Perdoar é o ato de libertar o outro da culpa, mas é mais que isso. Em sua função libertária, o perdão liberta quem o pratica. É um ato de grandeza de espírito, que representa, acima de tudo, uma doação.

For-give, vor-geben, per-dón, perdão. Praticamente em todos os idiomas a palavra perdoar obedece a sua origem do latim vulgar perdonare, que é formada pela junção do prefixo per (através de) com a palavra donare, que representa o ato de doar ou, melhor ainda, dar-se.

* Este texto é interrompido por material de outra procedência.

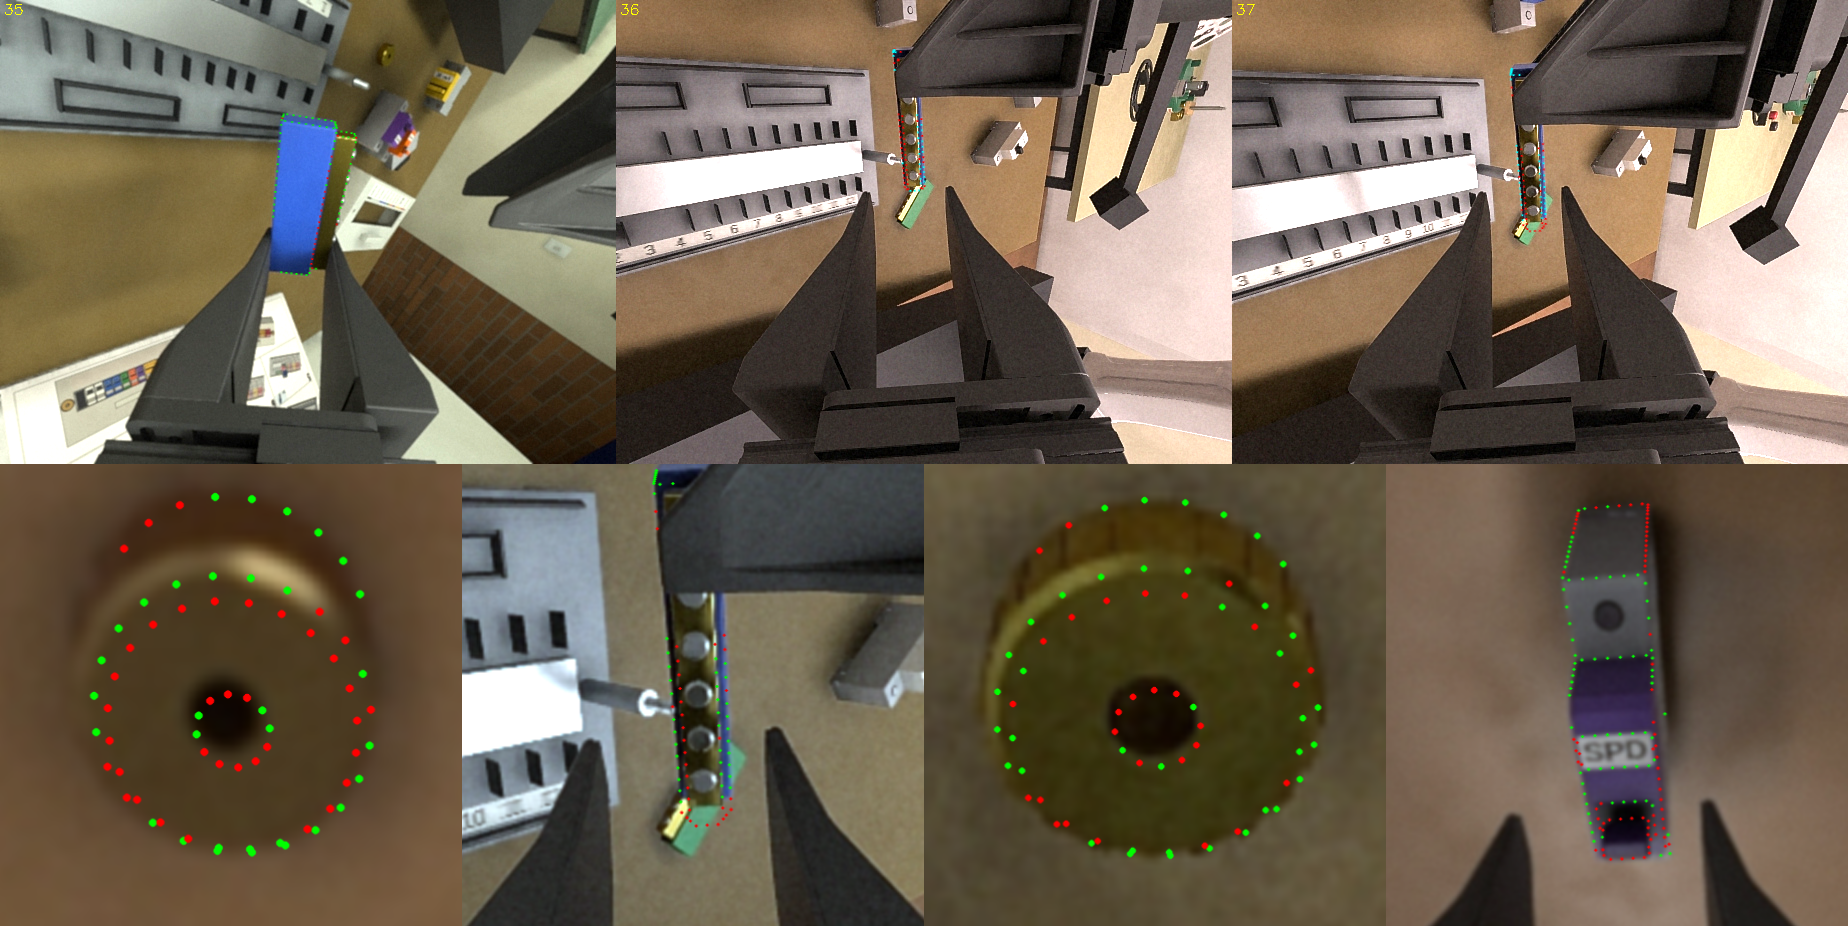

Depois de muitos séculos e de muitas refl exões e textos sobre o assunto, a filósofa alemã Hannah Arendt, que migrou para os Estados Unidos com a ascensão do nazismo, escreveu, em seu livro 'A condição humana', que o perdão é uma resposta libertária: "[o perdão] é a única forma de reação que não 're-age' apenas, mas age de novo e inesperadamente, sem ser condicionada pelo ato que provocou e de cujas consequências liberta tanto quem perdoa quanto o que é perdoado [...] é a liberação dos grilhões da vingança".

É de autoria de Freud o notável texto 'Repetição, lembrança, translaboração'. Nele, o pai da psicanálise propõe que o inconsciente, que aprisiona a pessoa no passado e não permite que ela conviva em harmonia com o presente nem consiga ver esperança no futuro, seja examinado com coragem e grandeza suficiente para produzir o mais importante dos perdões: o perdão a si mesmo.